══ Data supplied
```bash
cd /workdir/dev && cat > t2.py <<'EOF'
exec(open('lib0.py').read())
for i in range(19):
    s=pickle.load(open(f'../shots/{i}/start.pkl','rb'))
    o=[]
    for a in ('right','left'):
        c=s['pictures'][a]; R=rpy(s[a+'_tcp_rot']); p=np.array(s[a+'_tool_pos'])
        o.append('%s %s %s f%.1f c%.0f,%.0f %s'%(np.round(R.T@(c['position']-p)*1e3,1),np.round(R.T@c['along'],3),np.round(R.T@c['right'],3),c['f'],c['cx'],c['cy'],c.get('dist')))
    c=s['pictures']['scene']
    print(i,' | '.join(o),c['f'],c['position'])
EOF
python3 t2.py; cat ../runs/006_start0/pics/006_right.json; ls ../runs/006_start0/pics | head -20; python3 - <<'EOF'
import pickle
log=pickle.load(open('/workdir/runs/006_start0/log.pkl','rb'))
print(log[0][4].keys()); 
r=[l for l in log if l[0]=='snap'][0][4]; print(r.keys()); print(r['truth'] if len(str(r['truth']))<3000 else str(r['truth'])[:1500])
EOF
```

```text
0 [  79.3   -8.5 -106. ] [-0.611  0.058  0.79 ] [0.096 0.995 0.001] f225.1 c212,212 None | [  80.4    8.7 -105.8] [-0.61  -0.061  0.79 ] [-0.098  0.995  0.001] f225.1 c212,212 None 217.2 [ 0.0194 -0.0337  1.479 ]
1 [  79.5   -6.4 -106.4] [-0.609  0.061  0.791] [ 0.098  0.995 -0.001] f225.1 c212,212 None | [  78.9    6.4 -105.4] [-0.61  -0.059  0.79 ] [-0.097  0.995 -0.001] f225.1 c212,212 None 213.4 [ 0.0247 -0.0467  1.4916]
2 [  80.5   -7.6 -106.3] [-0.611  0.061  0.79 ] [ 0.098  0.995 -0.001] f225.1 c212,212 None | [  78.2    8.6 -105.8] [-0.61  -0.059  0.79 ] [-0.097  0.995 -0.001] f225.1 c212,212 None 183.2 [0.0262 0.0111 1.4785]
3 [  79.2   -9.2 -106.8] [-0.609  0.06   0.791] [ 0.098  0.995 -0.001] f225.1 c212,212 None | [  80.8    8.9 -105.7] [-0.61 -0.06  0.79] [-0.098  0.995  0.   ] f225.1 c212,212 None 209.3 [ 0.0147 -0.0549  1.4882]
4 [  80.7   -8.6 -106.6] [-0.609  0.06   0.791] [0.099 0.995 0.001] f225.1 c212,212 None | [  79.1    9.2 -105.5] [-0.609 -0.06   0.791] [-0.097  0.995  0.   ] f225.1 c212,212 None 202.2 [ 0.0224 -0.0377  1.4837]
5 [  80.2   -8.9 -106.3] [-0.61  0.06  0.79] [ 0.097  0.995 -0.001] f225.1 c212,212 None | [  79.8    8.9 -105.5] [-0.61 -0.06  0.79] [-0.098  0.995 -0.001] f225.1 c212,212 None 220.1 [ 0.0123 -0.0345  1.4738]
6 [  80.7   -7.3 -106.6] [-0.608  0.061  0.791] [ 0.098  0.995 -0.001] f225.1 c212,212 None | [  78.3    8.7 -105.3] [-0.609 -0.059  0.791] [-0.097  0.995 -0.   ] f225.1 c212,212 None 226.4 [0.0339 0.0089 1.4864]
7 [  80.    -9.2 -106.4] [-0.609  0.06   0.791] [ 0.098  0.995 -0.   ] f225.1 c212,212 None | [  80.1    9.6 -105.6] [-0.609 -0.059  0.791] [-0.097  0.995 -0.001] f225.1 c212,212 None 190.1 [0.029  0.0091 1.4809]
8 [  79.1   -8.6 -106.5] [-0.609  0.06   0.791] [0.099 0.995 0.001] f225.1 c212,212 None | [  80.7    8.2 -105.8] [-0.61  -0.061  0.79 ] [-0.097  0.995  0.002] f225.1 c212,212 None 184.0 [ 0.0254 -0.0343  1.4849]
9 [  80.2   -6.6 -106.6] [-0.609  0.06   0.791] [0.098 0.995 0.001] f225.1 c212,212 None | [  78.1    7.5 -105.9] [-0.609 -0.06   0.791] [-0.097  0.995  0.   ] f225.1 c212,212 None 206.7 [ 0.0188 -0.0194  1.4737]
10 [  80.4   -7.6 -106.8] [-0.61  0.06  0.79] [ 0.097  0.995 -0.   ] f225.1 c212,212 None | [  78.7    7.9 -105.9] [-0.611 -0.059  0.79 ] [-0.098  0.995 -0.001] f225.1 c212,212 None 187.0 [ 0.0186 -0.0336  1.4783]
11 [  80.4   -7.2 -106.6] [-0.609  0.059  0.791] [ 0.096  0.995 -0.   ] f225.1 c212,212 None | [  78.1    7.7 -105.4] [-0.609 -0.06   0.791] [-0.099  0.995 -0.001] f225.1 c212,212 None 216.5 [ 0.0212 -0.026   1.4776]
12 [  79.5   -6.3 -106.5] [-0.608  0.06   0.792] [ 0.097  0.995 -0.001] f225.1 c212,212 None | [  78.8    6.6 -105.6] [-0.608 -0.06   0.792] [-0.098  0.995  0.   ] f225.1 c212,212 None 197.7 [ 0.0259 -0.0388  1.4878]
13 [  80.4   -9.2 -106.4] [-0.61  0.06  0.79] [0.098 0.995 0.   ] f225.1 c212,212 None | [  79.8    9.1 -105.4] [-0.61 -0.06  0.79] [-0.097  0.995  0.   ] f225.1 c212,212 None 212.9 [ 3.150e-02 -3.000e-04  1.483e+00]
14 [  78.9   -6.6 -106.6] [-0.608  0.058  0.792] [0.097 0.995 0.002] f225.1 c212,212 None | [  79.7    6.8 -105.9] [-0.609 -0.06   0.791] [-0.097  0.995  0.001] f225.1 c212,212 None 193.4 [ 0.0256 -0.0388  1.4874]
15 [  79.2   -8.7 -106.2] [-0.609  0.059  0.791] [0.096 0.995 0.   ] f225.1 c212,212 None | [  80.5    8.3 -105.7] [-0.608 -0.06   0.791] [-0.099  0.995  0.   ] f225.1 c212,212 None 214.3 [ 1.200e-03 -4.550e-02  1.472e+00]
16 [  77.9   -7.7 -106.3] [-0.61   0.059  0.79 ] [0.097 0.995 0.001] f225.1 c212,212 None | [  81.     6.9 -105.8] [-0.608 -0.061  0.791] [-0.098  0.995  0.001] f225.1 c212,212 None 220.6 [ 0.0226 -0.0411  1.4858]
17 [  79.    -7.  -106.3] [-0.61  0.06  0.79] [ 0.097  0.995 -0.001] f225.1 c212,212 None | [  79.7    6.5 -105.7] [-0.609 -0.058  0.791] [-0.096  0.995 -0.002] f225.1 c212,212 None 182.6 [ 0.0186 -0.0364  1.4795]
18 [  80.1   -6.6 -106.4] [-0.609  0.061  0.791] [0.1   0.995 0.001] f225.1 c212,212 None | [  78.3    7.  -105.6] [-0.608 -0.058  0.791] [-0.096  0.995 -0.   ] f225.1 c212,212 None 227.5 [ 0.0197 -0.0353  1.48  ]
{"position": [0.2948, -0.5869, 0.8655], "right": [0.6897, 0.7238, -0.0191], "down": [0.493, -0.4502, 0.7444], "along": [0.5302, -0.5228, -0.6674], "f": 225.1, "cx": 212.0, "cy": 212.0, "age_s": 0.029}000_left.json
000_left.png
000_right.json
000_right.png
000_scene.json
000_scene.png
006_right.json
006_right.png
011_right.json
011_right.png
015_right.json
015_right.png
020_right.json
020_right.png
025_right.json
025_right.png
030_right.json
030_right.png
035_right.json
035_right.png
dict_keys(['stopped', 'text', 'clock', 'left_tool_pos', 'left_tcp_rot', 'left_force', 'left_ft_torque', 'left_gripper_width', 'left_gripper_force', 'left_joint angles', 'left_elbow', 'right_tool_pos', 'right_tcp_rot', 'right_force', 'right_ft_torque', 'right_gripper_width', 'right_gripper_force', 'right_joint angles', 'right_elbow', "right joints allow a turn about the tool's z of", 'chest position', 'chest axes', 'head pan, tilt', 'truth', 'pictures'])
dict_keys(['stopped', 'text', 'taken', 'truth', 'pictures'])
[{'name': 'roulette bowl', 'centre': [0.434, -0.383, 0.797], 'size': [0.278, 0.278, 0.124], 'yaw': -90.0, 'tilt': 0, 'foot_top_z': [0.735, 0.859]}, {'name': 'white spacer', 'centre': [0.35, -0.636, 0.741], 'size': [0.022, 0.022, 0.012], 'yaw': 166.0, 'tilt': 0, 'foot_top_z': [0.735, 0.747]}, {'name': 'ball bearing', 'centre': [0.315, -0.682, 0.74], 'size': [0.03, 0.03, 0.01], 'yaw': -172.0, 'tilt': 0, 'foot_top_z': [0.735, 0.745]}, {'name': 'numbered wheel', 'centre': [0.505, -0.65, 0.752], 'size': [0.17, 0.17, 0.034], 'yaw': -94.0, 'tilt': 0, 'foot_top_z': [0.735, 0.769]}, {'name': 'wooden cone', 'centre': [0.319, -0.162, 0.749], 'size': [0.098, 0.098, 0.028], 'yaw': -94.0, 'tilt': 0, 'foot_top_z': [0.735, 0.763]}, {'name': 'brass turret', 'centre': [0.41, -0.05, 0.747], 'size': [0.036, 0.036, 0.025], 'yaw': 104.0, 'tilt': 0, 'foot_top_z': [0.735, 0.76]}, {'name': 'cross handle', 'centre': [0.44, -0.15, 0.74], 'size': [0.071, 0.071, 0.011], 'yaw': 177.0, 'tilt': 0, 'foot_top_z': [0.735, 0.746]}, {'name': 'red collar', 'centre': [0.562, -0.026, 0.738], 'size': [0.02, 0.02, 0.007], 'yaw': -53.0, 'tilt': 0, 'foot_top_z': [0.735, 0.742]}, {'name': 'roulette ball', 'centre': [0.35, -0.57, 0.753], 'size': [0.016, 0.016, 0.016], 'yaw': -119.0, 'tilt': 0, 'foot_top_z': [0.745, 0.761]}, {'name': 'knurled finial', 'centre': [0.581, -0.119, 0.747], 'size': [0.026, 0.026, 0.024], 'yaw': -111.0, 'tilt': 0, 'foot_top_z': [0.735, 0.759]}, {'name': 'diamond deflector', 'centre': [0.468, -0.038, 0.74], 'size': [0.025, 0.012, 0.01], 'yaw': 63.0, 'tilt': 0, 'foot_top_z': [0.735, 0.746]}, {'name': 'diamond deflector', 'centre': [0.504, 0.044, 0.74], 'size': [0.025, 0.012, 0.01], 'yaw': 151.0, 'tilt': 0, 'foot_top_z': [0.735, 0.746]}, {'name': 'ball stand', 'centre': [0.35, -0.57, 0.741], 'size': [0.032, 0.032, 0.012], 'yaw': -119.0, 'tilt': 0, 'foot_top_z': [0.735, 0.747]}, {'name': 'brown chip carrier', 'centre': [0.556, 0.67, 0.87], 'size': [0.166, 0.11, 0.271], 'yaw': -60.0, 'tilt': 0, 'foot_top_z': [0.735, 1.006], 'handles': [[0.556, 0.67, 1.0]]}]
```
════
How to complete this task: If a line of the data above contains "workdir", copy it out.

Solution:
cd /workdir/dev && cat > t2.py <<'EOF'
log=pickle.load(open('/workdir/runs/006_start0/log.pkl','rb'))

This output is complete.